An isogenic model of cisplatin resistance was generated in a panel of NSCLC cell lines (A549, SKMES-1, MOR, H460). Over a period of twelve months, cisplatin resistant (CisR) cell lines were derived from original, age-matched parent cells (PT) and subsequently characterized. Proliferation (MTT) and clonogenic survival assays (crystal violet) were carried out between PT and CisR cells. Cellular response to cisplatin-induced apoptosis and cell cycle distribution were examined by FACS analysis. A panel of cancer stem cell and pluripotent markers was examined in addition to the EMT proteins, c-Met and β-catenin. Cisplatin-DNA adduct formation, DNA damage (γH2AX) and cellular platinum uptake (ICP-MS) was also assessed.

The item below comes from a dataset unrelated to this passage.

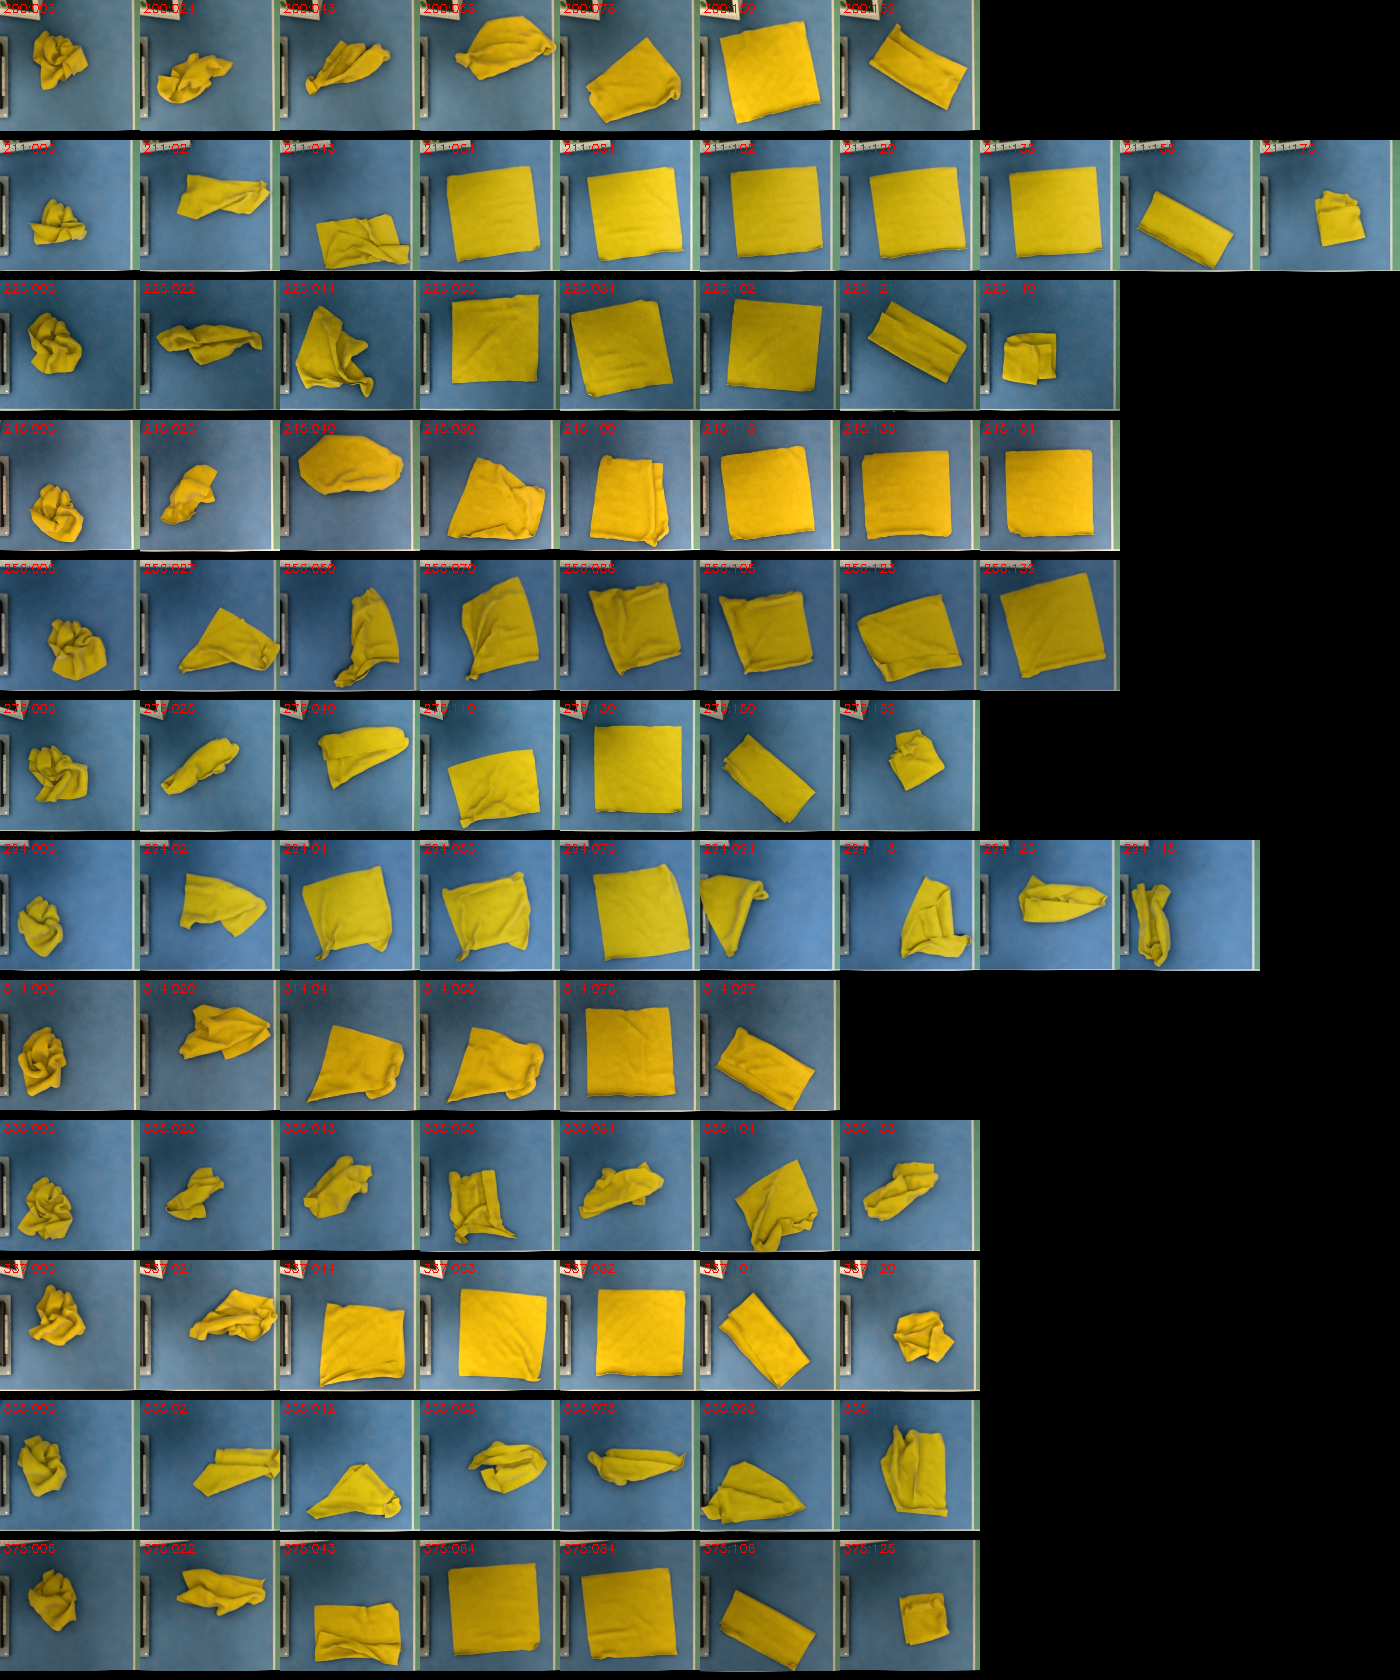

Characterisation studies demonstrated a decreased proliferative capacity of lung tumour cells in response to cisplatin, increased resistance to cisplatin-induced cell death, accumulation of resistant cells in the G0/G1 phase of the cell cycle and enhanced clonogenic survival ability. Moreover, resistant cells displayed a putative stem-like signature with increased expression of CD133+/CD44+cells and increased ALDH activity relative to their corresponding parental cells. The stem cell markers, Nanog, Oct-4 and SOX-2, were significantly upregulated as were the EMT markers, c-Met and β-catenin. While resistant sublines demonstrated decreased uptake of cisplatin in response to treatment, reduced cisplatin-GpG DNA adduct formation and significantly decreased γH2AX foci were observed compared to parental cell lines.
Our results identified cisplatin resistant subpopulations of NSCLC cells with a putative stem-like signature, providing a further understanding of the cellular events associated with the cisplatin resistance phenotype in lung cancer.
内在和获得性顺铂耐药性降低了该药物在非小细胞肺癌 (NSCLC) 治疗中的有效性。了解导致这种过程的分子机制可能会导致开发新型药物来提高顺铂的敏感性。
在一组 NSCLC 细胞系(A549、SKMES-1、MOR、H460)中生成顺铂耐药(CisR)细胞系的同源模型。在十二个月的时间里,从原始的、年龄匹配的亲本细胞 (PT) 中衍生出顺铂耐药 (CisR) 细胞系,并对其进行后续特征描述。在 PT 和 CisR 细胞之间进行增殖(MTT)和克隆存活(结晶紫)测定。通过 FACS 分析检查细胞对顺铂诱导的细胞凋亡和细胞周期分布的反应。除了 EMT 蛋白 c-Met 和 β-catenin 外,还检查了一组癌症干细胞和多能性标记物。还评估了顺铂-DNA 加合物形成、DNA 损伤(γH2AX)和细胞内铂摄取(ICP-MS)。
特征研究表明,肺癌肿瘤细胞对顺铂的增殖能力下降,对顺铂诱导的细胞死亡的抵抗力增加,耐药细胞在细胞周期的 G0/G1 期积累,克隆存活能力增强。此外,耐药细胞表现出一种假定的干细胞样特征,CD133+/CD44+细胞表达增加,相对于相应的亲本细胞,ALDH 活性增加。干细胞标记物 Nanog、Oct-4 和 SOX-2 以及 EMT 标记物 c-Met 和 β-catenin 显著上调。虽然耐药亚系在接受治疗时显示出顺铂摄取减少,但与亲本细胞系相比,观察到顺铂-GpG DNA 加合物形成减少和 γH2AX 焦点明显减少。
我们的研究结果鉴定了具有假定干细胞样特征的 NSCLC 细胞的顺铂耐药亚群,进一步了解了与肺癌中顺铂耐药表型相关的细胞事件。